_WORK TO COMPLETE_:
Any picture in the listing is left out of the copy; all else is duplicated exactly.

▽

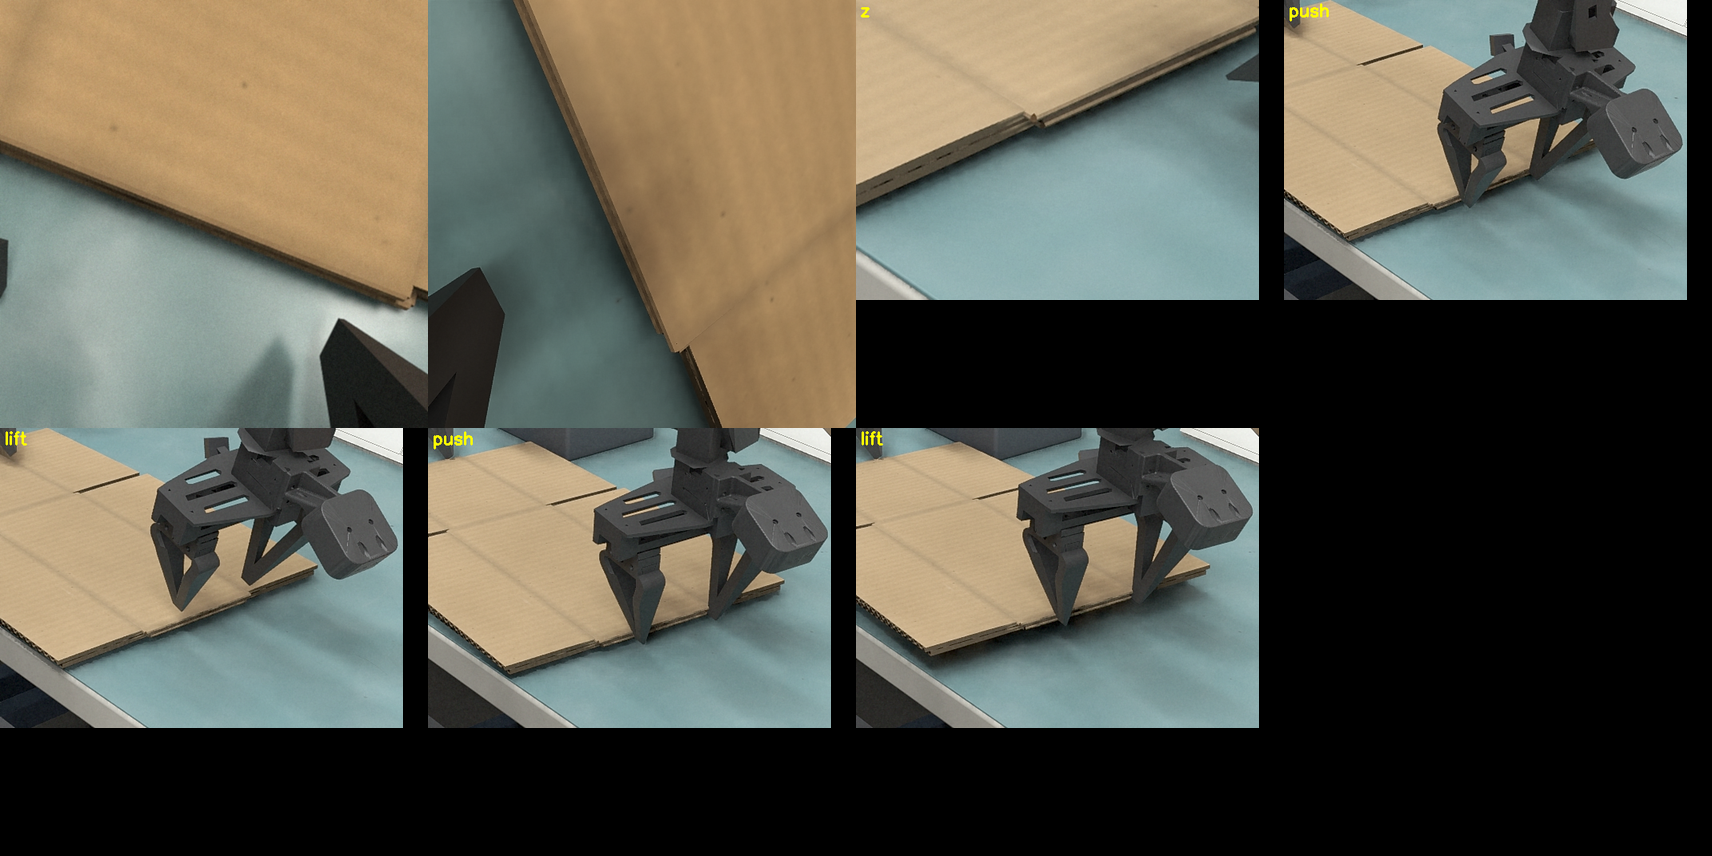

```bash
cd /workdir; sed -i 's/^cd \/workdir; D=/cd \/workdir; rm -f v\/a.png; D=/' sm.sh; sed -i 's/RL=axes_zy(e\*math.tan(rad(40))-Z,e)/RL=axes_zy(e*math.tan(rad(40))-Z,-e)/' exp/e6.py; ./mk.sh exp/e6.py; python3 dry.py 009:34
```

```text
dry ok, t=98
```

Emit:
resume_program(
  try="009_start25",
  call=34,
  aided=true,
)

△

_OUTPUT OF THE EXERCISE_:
```bash
cd /workdir; sed -i 's/^cd \/workdir; D=/cd \/workdir; rm -f v\/a.png; D=/' sm.sh; sed -i 's/RL=axes_zy(e\*math.tan(rad(40))-Z,e)/RL=axes_zy(e*math.tan(rad(40))-Z,-e)/' exp/e6.py; ./mk.sh exp/e6.py; python3 dry.py 009:34
```

```text
dry ok, t=98
```

Emit:
resume_program(
  try="009_start25",
  call=34,
  aided=true,
)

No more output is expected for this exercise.